Not that there’s anything wrong with that, Hassmiller hastens to add. She got her start as a CNA, and she’s extremely grateful to the CNA who helps care for her mother. In fact, Hassmiller says, there’s a critical shortage of home nursing personnel right now.
“Some people can’t just jump into a college education,” Hassmiller says. “They need to go to community college. Community college is more affordable.
“But you also want to make sure that you’re not holding people back, especially underrepresented minorities. You shouldn’t say, ‘Oh, community college is good enough.’ If we know by evidence that we’d like everyone or nearly everyone to move on to baccalaureate, we have to find ways of equitably helping everyone get there.”
The research shows safety and quality improve when nurses continue their education. So it’s hard for Hassmiller not to like Lee’s Summit’s approach. After all, the whole point of releasing that report was to drive the kind of policy change that improves the health care system.
Equity challenge
Back in Lee’s Summit, opportunities seem limitless.
Late last year, the Board of Education approved another option for students to get started on a college degree while still in high school. Students in the Innovation Track can take classes on nearby college campuses for part of the day.
It was really important to Superintendent Dennis Carpenter that all students be able to participate, regardless of whether they could pay.
Equity is a priority for Carpenter, which is why so many people were stunned when he took the top job in one of the state’s wealthiest school districts. Before, he was the superintendent in Hickman Mills, where he advocated fiercely for students of color whose families faced the dire circumstances of poverty.

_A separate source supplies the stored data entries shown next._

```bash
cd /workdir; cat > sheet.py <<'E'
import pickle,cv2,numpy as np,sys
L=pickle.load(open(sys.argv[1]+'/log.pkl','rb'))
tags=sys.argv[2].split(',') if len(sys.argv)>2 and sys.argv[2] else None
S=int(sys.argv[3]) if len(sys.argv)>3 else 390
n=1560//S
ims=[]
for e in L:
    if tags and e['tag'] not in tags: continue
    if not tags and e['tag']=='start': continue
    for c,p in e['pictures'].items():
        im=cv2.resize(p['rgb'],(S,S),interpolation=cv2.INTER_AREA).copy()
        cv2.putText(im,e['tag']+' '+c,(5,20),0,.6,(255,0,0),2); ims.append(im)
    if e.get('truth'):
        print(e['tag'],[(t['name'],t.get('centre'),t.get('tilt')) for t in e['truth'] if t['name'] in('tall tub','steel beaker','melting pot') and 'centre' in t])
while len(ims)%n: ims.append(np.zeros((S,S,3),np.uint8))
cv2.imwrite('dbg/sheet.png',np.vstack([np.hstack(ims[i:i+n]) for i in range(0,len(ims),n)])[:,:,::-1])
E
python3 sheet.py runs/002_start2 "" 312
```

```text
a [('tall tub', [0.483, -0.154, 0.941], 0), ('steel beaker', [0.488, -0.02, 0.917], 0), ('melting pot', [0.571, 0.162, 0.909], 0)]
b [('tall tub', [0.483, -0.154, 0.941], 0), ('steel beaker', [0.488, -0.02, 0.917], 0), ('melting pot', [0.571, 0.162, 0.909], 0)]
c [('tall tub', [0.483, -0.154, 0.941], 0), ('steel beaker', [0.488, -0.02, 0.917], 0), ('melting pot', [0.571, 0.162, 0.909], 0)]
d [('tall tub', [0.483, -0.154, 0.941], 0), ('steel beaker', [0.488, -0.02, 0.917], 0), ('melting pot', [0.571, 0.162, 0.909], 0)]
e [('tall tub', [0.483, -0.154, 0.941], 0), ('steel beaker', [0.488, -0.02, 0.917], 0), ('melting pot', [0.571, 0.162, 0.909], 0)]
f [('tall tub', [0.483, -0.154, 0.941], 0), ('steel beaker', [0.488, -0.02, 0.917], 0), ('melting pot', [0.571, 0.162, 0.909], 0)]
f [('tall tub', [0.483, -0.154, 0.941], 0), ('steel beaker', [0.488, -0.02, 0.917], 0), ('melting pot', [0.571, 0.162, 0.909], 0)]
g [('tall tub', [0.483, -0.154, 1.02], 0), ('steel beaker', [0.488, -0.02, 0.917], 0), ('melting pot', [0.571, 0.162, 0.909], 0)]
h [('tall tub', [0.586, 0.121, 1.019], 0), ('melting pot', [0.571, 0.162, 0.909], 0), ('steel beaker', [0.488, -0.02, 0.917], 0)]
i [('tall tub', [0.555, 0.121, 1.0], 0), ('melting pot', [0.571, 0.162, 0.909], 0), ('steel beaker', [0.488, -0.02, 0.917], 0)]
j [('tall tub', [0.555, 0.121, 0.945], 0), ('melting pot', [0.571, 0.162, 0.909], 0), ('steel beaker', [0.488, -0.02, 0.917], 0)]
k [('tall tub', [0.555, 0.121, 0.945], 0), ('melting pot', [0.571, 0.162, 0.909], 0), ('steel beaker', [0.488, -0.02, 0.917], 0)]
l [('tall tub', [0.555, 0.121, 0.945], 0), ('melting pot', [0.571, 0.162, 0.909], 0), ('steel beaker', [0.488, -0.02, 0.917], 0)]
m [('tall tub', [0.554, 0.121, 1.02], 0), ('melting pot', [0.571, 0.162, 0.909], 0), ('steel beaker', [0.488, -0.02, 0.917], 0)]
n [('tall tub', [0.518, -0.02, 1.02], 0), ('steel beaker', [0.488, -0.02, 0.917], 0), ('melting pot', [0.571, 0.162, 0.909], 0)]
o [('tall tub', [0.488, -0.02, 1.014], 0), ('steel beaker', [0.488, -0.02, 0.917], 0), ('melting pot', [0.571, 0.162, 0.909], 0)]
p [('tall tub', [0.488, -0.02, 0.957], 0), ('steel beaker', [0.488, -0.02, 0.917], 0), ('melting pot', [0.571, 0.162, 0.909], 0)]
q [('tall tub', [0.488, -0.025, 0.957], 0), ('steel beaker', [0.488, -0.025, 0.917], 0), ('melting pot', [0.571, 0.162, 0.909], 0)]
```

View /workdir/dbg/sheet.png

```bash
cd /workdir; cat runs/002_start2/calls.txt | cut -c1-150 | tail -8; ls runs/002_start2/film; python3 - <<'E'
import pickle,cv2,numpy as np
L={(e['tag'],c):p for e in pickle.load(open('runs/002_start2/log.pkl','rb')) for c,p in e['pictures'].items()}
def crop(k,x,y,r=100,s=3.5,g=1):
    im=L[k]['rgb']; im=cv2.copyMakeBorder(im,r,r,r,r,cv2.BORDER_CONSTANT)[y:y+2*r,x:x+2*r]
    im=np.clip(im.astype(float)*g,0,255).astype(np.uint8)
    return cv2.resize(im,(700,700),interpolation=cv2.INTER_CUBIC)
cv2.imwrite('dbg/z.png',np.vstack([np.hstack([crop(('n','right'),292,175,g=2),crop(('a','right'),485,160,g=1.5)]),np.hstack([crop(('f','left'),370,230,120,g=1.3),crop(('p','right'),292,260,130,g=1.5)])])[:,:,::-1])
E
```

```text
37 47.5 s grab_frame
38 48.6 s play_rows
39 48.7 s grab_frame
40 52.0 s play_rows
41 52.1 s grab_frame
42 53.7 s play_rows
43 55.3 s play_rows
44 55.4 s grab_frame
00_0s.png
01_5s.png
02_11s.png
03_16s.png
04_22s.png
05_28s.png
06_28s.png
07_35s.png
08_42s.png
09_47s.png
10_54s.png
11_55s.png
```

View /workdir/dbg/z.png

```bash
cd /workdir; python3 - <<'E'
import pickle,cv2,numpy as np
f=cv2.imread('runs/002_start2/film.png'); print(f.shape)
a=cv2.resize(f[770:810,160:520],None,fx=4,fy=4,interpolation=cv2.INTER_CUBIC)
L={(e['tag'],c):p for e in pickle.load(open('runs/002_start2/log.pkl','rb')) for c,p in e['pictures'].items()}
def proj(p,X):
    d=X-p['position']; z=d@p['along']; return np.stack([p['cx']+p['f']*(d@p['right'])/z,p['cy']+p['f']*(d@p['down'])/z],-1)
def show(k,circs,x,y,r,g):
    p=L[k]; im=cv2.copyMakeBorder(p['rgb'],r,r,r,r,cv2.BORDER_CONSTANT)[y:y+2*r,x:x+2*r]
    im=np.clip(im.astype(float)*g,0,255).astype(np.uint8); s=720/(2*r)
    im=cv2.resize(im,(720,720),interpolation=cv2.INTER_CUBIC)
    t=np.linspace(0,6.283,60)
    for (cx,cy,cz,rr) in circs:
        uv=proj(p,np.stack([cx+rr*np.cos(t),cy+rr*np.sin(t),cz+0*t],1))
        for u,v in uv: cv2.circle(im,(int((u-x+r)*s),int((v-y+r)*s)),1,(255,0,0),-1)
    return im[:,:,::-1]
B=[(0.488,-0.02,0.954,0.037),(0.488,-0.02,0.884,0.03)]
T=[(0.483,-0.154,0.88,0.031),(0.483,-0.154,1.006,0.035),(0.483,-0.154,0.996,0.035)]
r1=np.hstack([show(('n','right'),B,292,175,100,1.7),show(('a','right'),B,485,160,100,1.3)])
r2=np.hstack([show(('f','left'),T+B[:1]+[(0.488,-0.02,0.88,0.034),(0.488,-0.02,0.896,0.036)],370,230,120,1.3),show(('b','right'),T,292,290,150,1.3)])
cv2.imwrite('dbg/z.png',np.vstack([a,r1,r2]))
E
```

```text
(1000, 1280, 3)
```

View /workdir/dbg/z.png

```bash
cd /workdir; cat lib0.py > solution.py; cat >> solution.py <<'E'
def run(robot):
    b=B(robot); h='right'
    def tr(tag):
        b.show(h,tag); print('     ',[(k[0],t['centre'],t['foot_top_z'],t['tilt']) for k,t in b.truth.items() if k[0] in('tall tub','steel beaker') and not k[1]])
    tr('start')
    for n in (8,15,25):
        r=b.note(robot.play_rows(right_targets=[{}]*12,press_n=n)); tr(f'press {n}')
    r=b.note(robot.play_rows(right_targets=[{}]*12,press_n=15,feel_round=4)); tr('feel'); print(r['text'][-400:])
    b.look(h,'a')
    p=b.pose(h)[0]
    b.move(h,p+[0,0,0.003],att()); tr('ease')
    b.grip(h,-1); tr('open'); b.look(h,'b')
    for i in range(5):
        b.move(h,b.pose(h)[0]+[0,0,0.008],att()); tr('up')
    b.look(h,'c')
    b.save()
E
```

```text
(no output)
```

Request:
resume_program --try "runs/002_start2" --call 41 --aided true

Carpenter asked the Lee’s Summit Board of Education to set aside $396,000 for students who wouldn’t otherwise be able to afford to take college classes. That works out to about one-sixth of one percent of the district’s overall operating budget.
“How do we become that suburban district that becomes the model for our country? We have to have access for all students to obtain those quality programs,” Carpenter said at a school board meeting in December.
He ultimately convinced the board that the district should be paying course fees for students who quality for free or reduced lunch, but not before coming up against real resistance.
In the same community where there’s been enthusiastic support for the Missouri Innovation Campus, there were people who didn’t want their tax dollars being used for post-secondary education for low-income kids.